With an angry gesture, Dan abruptly turned his back on the salesman and flung open the screen door. "I'm going out for some air," he proclaimed. He stepped onto the porch and let the screen door slam behind him.

"Hey, wait a minute," the startled salesman called. "What did I say wrong this time?" He hurried onto the porch after Ed, letting the door slam a second time.

In the kitchen, near the connecting door, the two women eyed each other. "Well," exclaimed Helen, "that was the strangest thing I ever heard. So that's what's going on between you and Ed, that painting. You could have told me about it."

"I doubt that," said Myra. "What could I have said?" "You can tell me now, can't you? I'm a little confused. That woman, is she a real woman or not?"

"That's just the kind of question I can't answer. Because I've no way of knowing whether it makes any difference."

"Myra, you're positively exasperating." "Well, if it'll make you feel any better, she's not real in the way I am. That's why I can't feel about it the way you think I should."

"I'm not sure I follow you at all." "Don't you see, she means something to Dan.
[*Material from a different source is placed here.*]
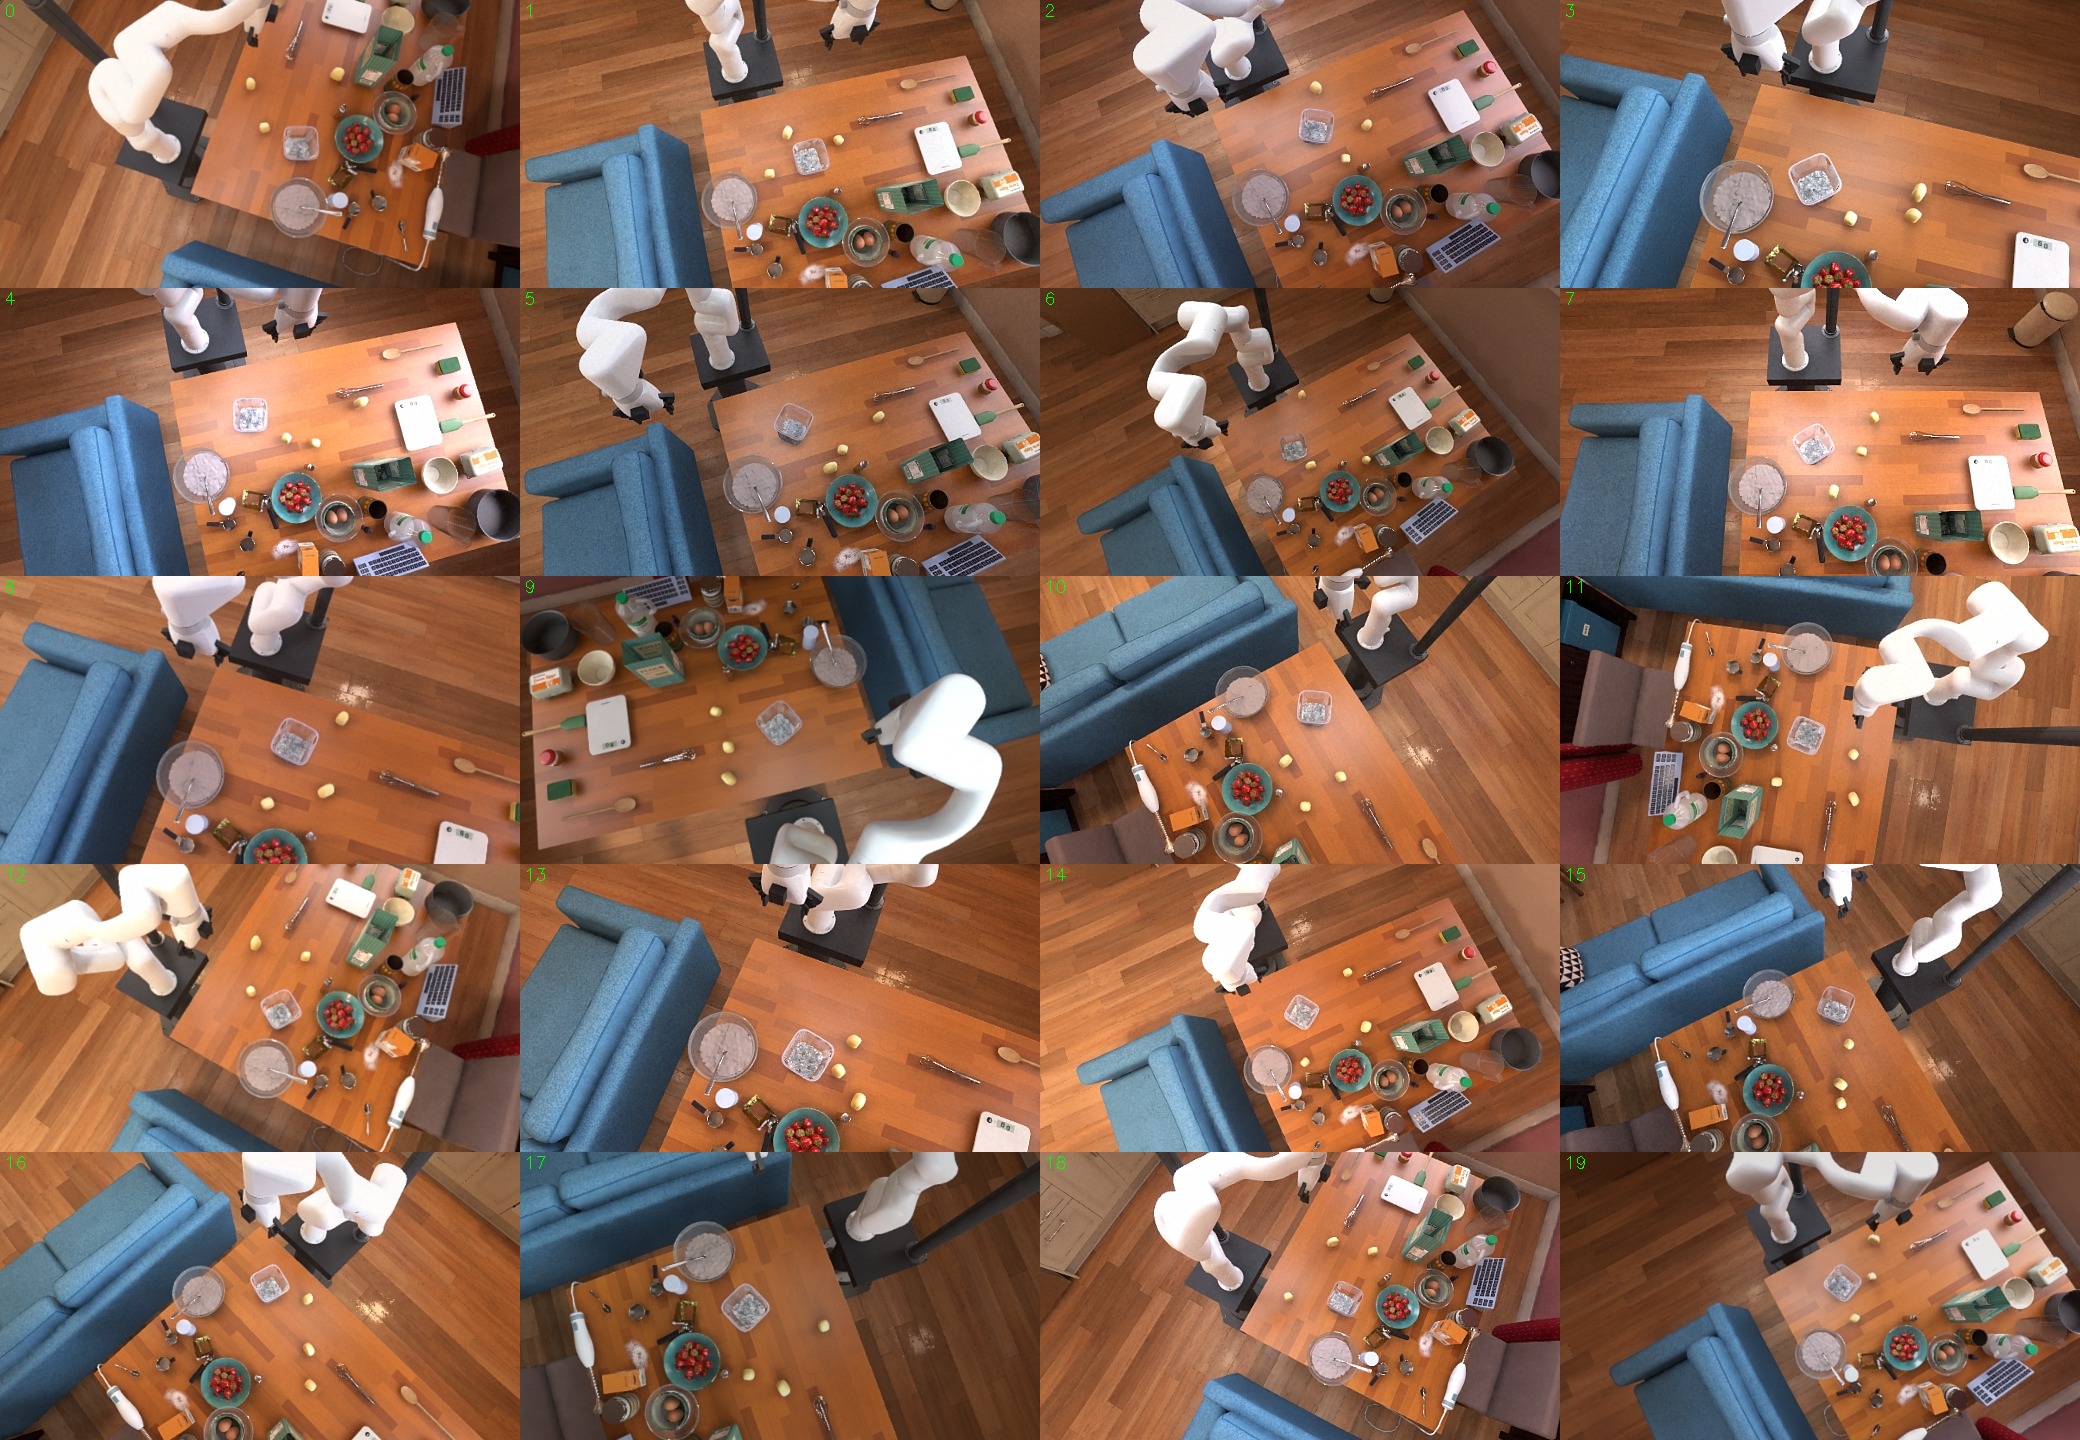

Something I don't understand at all. What's more, I don't see why I should have to understand it. Why must I?"

"You astonish me," Helen said, speaking thickly through compressed lips. Her voice rose. "How can you even begin to feel comfortable with a man you don't understand?"

Myra, her forehead creased in a frown, settled herself slowly into a chair alongside the kitchen table. Presently, the frown faded. She gazed up at her sister with an excited glow in her eyes. "Yes, of course it would bother you. I'm sure it would. Maybe that's the best explanation I can give you."

"What, ?" said Helen, looming over the other. "That I'd insist on understanding my own husband? You call that an explanation?"

Myra nodded her head in eager affirmation. "Of course. Don't you see? Just that difference between us, that you'd insist, and I wouldn't."

Helen continued to stand there, watching her sister. A variety of expressions seemed to work their way across her taut features. She appeared on the verge of saying something, then apparently changed her mind. Seizing the back of a chair, she too seated herself at the table. She suddenly looked tired.

"Really, Helen," Myra insisted with a faint secret smile of relief. "Wouldn't you say so?"